Computers have two remarkable capabilities with regard to images: they can identify them and generate them again. Historically, these functions have been separate, such as the disparate acts of a chef who is good at creating dishes (generation) and a connoisseur who is good at tasting dishes (recognition).
Yet one cannot help but wonder: What would it take to orchestrate a harmonious union between these two distinctive capabilities? Both the chef and the connoisseur share a common understanding of how food tastes. Similarly, a unified vision system requires a deep understanding of the visual world.
Now, researchers at MIT’s Computer Science and Artificial Intelligence Laboratory (CSAIL) have trained a system to infer the missing parts of an image, a task that requires a deep understanding of the image’s content. By successfully filling in the blanks, the system, known as the Masked Generative Encoder (MAGE), achieves two goals at the same time: accurately identify images and create new ones with a striking resemblance to reality.
This dual-purpose system allows for myriad potential applications, such as identifying and classifying objects within images, learning quickly from minimal examples, creating images under specific conditions such as text or class, and enhancing existing images.

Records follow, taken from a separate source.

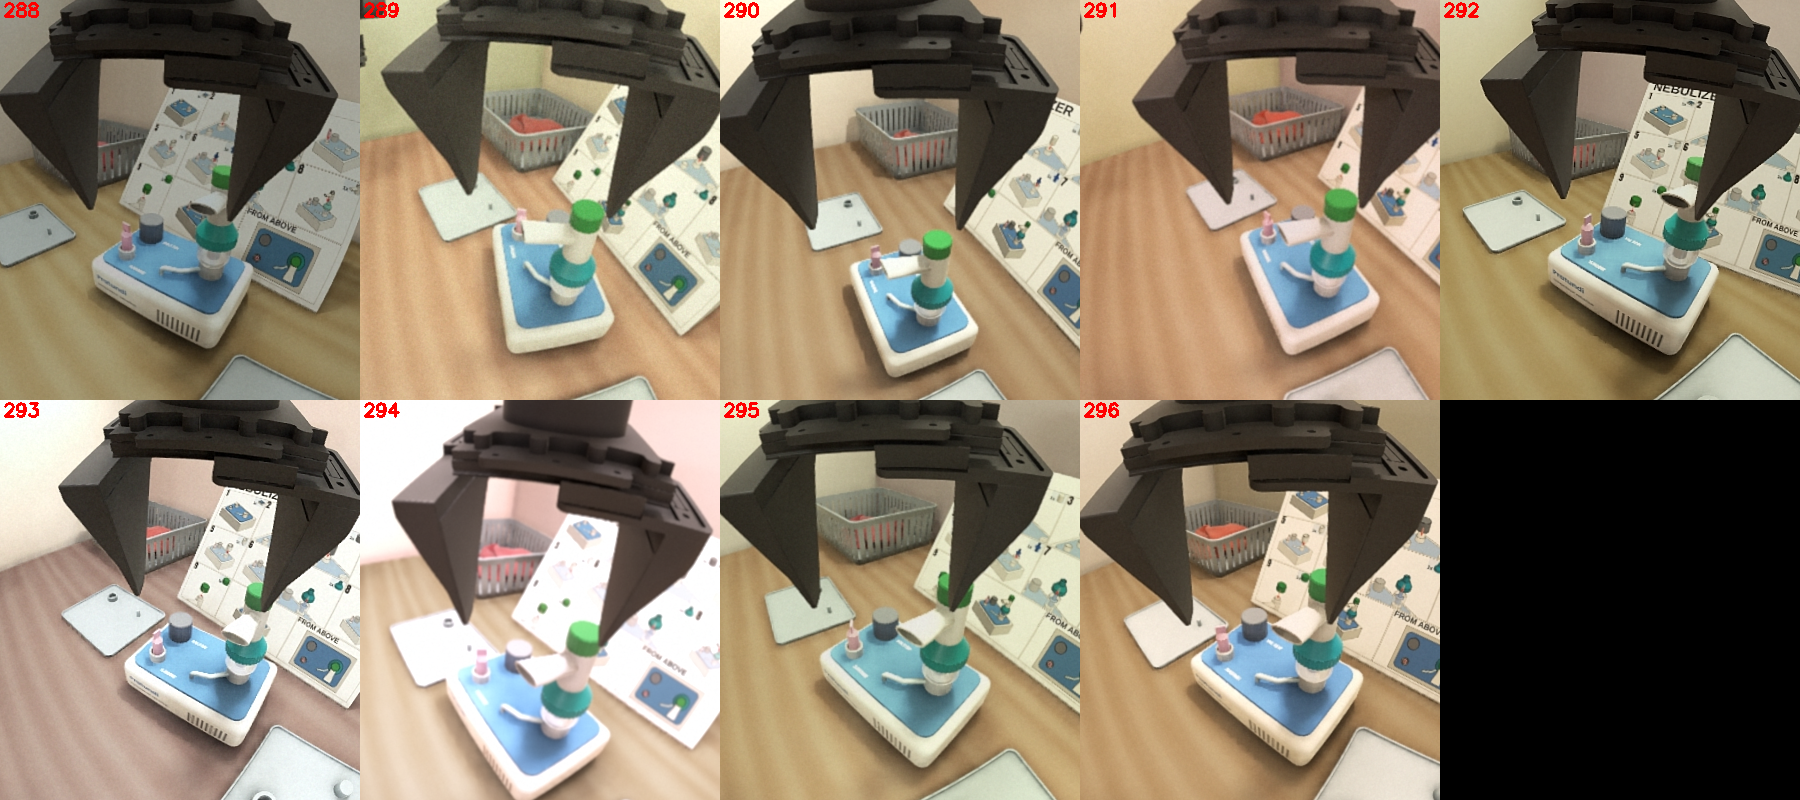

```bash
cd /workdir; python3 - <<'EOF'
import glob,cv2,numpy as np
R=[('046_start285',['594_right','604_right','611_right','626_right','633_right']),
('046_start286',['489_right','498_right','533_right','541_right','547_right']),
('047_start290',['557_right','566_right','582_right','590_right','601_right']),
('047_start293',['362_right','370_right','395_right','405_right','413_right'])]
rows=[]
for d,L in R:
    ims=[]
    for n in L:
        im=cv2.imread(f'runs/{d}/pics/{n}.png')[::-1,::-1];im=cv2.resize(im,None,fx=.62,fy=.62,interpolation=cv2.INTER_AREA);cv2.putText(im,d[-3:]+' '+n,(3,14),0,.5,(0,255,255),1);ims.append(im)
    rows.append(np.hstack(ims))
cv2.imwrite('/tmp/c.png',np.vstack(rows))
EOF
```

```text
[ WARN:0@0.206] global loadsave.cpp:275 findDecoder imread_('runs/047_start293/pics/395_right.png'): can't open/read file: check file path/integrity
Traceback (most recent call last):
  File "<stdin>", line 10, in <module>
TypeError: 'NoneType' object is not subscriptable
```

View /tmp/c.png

Unlike other techniques, MAGE does not work with raw pixels. Instead, it turns images into what are called “semantic tokens,” which are compact, yet abstract, versions of an image section. Think of these tiles as mini puzzle pieces, each representing a 16×16 patch of the original image. Just as words form sentences, these tokens create an abstract version of an image that can be used for complex processing tasks, while preserving the information in the original image. Such a tokenization step can be trained within a self-monitoring framework, allowing it to be pretrained on large unlabeled image datasets.

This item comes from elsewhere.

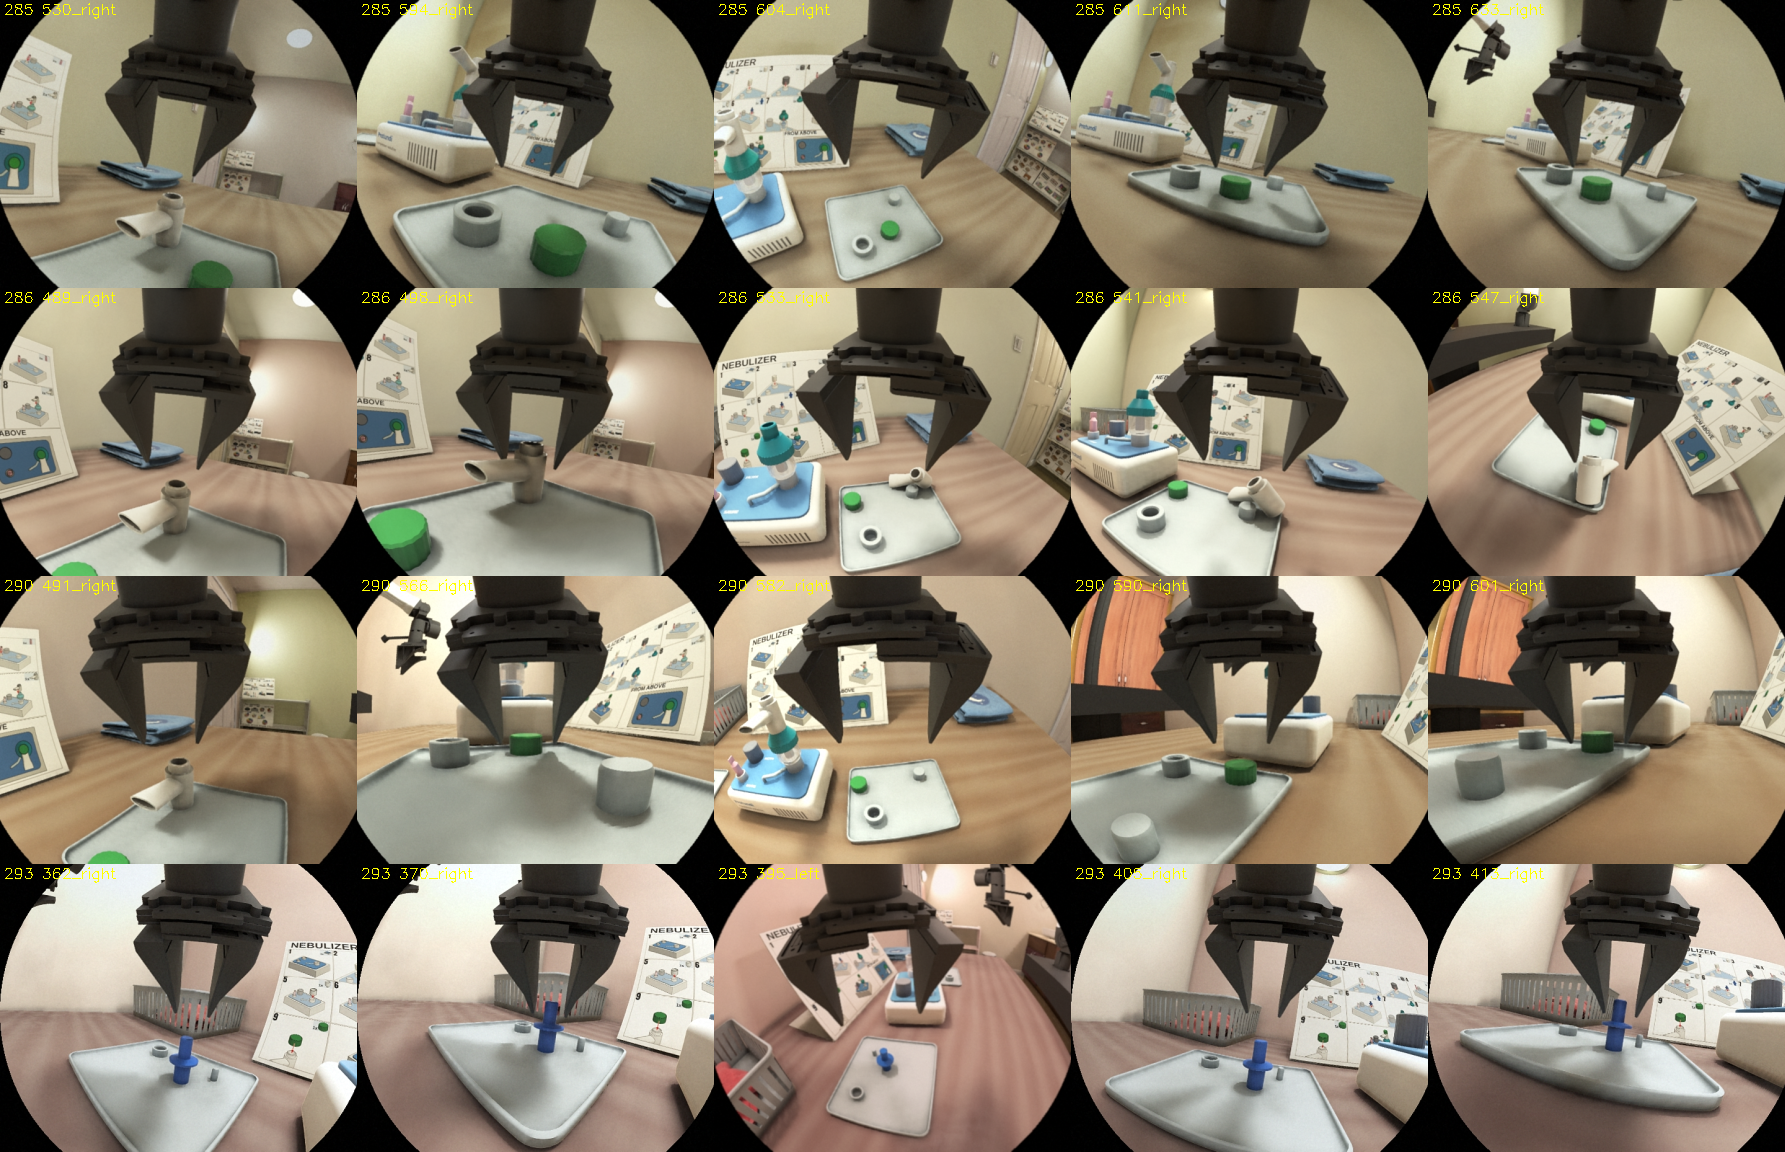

Now, the magic begins when MAGE uses “masked token modeling”. She randomly hides some of these tokens, creating an incomplete puzzle, and then trains a neural network to fill in the gaps. In this way, she learns both to understand the patterns in an image (image recognition) and to generate new ones (image generation).
“A remarkable part of MAGE is its variable masking strategy during pretraining, allowing you to train for tasks, imaging, or reconnaissance, within the same system,” says Tianhong Li, an electrical and computer engineering doctoral student at the M.I.T. , a CSAIL affiliate, and lead author on a article about the investigation. “MAGE’s ability to work in ‘chip space’ rather than ‘pixel space’ results in the generation of clear, detailed, high-quality images, as well as semantically rich image representations. Hopefully this could pave the way for advanced and integrated computer vision models.”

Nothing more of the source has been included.